Food-led disinflation pushes CPI to 1.55% in July, but core pressures and household data reveal a more complex reality.
The big picture
India’s retail inflation cooled sharply to 1.55% in July, the lowest reading in eight years, according to the Ministry of Statistics & Programme Implementation’s (MoSPI) Consumer Price Index (CPI) release for July 2025. The fall was led by a rare stretch of food price deflation — the Consumer Food Price Index (CFPI) registered –1.76% — even as several essential services remained firm. Rural inflation moderated to 1.72%, urban to 1.18%, pulling the combined measure to the new cycle low.

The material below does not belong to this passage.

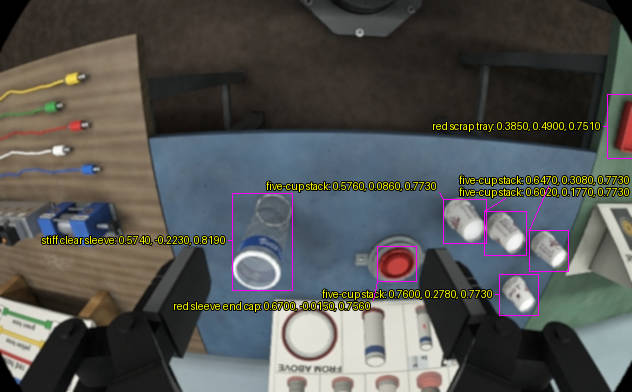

On paper, this is an inflection point. In practice, households are asking a fair question: if inflation is at an eight-year low, why do monthly budgets still feel tight? The answer lies in what is falling (volatile, high-weight food) and what is not (stickier, lower-weight essentials like health, education, housing and services). This explainer unpacks the headline number using MoSPI’s latest release, breaks down rural–urban dynamics, tracks historical context, and outlines what to watch next for policy and pocketbooks.

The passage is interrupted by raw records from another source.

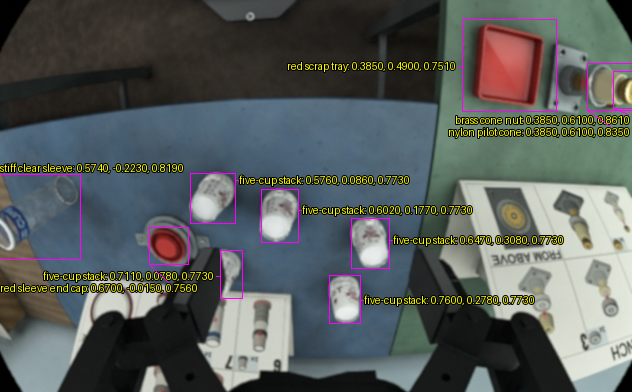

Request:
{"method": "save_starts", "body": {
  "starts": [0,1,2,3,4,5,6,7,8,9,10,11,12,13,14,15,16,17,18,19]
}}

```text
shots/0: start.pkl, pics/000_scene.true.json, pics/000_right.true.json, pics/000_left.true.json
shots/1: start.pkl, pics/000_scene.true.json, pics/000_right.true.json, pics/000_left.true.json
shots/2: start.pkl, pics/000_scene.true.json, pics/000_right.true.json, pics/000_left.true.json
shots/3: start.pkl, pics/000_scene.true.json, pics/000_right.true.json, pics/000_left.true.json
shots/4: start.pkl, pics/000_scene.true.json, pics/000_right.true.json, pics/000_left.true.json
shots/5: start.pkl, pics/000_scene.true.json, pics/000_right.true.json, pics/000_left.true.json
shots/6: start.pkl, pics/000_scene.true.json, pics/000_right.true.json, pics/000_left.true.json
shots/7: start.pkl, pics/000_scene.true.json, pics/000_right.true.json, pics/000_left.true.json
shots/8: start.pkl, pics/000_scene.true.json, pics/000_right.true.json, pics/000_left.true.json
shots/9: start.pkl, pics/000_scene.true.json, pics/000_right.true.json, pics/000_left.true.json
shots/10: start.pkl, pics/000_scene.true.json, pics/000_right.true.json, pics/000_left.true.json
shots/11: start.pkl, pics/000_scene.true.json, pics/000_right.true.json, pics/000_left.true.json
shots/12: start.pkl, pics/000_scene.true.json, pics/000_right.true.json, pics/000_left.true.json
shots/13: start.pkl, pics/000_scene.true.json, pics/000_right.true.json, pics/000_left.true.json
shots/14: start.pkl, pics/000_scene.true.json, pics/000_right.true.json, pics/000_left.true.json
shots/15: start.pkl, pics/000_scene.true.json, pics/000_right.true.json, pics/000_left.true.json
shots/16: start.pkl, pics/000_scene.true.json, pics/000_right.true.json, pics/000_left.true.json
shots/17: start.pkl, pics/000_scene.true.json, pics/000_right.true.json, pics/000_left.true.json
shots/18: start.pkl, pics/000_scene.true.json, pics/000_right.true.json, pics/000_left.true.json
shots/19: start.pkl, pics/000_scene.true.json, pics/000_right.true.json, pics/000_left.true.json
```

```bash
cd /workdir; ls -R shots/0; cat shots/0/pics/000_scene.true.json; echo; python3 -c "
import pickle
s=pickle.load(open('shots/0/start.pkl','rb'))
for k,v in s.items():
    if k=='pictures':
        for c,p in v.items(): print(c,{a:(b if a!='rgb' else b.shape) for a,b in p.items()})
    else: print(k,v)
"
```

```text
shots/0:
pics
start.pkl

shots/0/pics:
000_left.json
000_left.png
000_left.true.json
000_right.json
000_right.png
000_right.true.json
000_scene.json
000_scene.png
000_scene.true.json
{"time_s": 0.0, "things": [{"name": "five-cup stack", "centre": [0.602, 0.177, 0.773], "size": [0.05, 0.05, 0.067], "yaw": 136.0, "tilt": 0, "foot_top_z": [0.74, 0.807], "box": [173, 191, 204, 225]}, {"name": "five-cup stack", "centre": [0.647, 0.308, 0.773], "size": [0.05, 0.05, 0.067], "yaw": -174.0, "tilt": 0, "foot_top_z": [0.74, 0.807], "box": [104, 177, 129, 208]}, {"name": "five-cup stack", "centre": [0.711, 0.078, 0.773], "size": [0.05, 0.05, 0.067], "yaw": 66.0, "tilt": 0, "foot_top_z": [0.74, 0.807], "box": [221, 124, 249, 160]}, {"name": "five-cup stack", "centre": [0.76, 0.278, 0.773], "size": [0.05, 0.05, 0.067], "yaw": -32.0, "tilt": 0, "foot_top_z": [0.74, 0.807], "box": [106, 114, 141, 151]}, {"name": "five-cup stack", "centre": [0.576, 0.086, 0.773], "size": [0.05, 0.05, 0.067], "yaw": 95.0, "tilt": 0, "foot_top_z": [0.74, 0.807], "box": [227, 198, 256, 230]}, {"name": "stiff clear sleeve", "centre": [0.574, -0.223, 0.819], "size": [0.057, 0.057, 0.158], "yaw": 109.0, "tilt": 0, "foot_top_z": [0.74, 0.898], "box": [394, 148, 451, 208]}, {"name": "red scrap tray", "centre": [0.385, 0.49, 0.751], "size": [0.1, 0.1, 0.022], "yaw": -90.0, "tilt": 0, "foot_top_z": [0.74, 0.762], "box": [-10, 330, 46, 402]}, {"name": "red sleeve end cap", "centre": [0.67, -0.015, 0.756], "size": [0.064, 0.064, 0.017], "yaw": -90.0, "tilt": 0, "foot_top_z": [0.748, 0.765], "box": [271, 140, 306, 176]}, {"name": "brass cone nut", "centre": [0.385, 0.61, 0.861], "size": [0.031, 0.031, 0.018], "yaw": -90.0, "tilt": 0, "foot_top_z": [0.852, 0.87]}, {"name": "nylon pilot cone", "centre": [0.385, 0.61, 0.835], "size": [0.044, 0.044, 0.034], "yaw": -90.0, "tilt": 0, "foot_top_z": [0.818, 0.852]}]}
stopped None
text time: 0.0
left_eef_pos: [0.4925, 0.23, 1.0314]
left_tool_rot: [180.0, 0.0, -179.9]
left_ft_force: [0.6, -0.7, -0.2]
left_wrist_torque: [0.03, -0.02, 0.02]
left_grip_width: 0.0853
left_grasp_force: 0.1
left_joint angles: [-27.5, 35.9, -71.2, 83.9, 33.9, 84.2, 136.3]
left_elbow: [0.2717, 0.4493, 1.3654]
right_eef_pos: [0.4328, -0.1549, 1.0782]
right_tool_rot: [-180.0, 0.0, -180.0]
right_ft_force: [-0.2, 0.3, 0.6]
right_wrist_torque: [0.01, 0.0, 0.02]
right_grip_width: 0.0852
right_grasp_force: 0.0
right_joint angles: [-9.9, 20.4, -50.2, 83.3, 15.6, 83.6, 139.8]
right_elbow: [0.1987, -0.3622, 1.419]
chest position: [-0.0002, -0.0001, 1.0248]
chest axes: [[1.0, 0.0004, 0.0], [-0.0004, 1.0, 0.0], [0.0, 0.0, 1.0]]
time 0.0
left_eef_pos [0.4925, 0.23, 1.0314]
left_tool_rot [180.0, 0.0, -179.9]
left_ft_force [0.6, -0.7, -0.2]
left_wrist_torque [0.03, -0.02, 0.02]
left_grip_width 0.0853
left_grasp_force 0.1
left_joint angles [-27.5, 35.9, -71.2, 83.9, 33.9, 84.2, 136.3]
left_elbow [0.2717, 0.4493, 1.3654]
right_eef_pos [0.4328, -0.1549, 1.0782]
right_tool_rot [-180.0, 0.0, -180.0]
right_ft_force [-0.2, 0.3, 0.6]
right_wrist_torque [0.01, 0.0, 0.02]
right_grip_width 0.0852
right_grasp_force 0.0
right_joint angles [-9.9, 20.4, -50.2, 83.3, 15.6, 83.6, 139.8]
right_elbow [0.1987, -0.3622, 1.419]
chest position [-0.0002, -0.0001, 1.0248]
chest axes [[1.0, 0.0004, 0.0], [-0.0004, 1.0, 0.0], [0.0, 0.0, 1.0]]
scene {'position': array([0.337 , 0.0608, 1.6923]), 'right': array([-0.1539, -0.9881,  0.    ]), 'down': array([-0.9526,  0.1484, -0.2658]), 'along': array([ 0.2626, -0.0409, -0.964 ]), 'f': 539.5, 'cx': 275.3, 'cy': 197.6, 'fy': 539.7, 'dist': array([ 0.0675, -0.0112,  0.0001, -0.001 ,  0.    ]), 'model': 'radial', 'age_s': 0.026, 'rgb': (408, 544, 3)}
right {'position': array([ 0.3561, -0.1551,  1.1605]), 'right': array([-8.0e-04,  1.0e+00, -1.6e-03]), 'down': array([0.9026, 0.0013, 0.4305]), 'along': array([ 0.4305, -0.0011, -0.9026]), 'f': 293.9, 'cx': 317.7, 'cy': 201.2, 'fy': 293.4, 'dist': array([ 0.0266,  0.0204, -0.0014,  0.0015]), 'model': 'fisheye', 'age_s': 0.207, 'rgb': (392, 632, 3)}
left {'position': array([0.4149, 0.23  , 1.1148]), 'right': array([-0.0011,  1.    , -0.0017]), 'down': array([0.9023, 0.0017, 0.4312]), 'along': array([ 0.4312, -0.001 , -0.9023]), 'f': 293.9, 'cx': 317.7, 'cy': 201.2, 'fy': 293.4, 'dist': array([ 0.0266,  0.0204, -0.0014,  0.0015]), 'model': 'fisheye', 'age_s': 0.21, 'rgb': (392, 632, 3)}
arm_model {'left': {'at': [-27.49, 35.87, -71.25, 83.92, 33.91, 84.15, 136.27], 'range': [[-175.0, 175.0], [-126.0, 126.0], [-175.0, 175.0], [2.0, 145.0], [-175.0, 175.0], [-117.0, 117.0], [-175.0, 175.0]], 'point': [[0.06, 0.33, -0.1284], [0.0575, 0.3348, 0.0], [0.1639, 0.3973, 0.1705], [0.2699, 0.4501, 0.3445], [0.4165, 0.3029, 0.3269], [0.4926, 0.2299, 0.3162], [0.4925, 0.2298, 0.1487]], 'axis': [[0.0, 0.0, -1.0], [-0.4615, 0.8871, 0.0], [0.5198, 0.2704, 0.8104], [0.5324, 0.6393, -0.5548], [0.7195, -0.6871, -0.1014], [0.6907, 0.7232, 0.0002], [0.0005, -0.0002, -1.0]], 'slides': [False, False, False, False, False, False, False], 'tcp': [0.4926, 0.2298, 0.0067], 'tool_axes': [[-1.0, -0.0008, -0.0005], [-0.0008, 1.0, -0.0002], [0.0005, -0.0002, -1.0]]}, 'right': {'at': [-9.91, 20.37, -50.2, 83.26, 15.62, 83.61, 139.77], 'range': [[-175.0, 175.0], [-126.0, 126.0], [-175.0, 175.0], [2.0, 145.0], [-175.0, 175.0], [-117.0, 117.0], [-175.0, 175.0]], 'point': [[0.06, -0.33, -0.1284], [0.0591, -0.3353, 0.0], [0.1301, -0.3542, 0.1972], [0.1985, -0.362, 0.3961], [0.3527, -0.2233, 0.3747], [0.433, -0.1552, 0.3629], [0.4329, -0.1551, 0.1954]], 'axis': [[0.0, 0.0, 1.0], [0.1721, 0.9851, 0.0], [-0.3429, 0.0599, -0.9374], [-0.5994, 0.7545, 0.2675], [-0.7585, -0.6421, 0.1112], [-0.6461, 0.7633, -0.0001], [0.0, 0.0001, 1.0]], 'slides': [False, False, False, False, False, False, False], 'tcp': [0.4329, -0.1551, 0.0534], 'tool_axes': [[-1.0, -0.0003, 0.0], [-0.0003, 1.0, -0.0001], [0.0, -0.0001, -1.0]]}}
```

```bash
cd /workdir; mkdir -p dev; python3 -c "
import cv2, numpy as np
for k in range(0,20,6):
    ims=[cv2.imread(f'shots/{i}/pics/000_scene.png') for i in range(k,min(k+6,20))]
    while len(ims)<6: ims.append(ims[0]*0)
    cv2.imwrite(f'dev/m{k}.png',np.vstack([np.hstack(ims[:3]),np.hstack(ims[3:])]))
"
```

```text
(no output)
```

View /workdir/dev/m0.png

What the latest CPI release shows
MoSPI’s July CPI bulletin (base: 2012 = 100) reports a broad-based easing led by food, while non-food categories are cooler than a year ago but still sticky in places. Key highlights extracted from the press release:
Large declines within food led by vegetables (about –20.7%), pulses (about –13.8%), spices (about –3.1%) compared with last year’s elevated levels.
Core inflation (CPI excluding food & fuel) remains near ~4%, with education (~4.0%) and health (~4.6%) still elevated; transport & communication eased compared to last year’s highs.
Table 1 — CPI at a glance (YoY, %) Source: MoSPI, CPI Press Release — July 2025 (Combined; Rural/Urban splits as reported)
Indicator
Combined
Rural
Urban
Headline CPI
1.55
1.72
1.18
CFPI (Food)
–1.76
–1.74
–1.90
Note: This table reproduces the headline rates presented in the press release for July 2025.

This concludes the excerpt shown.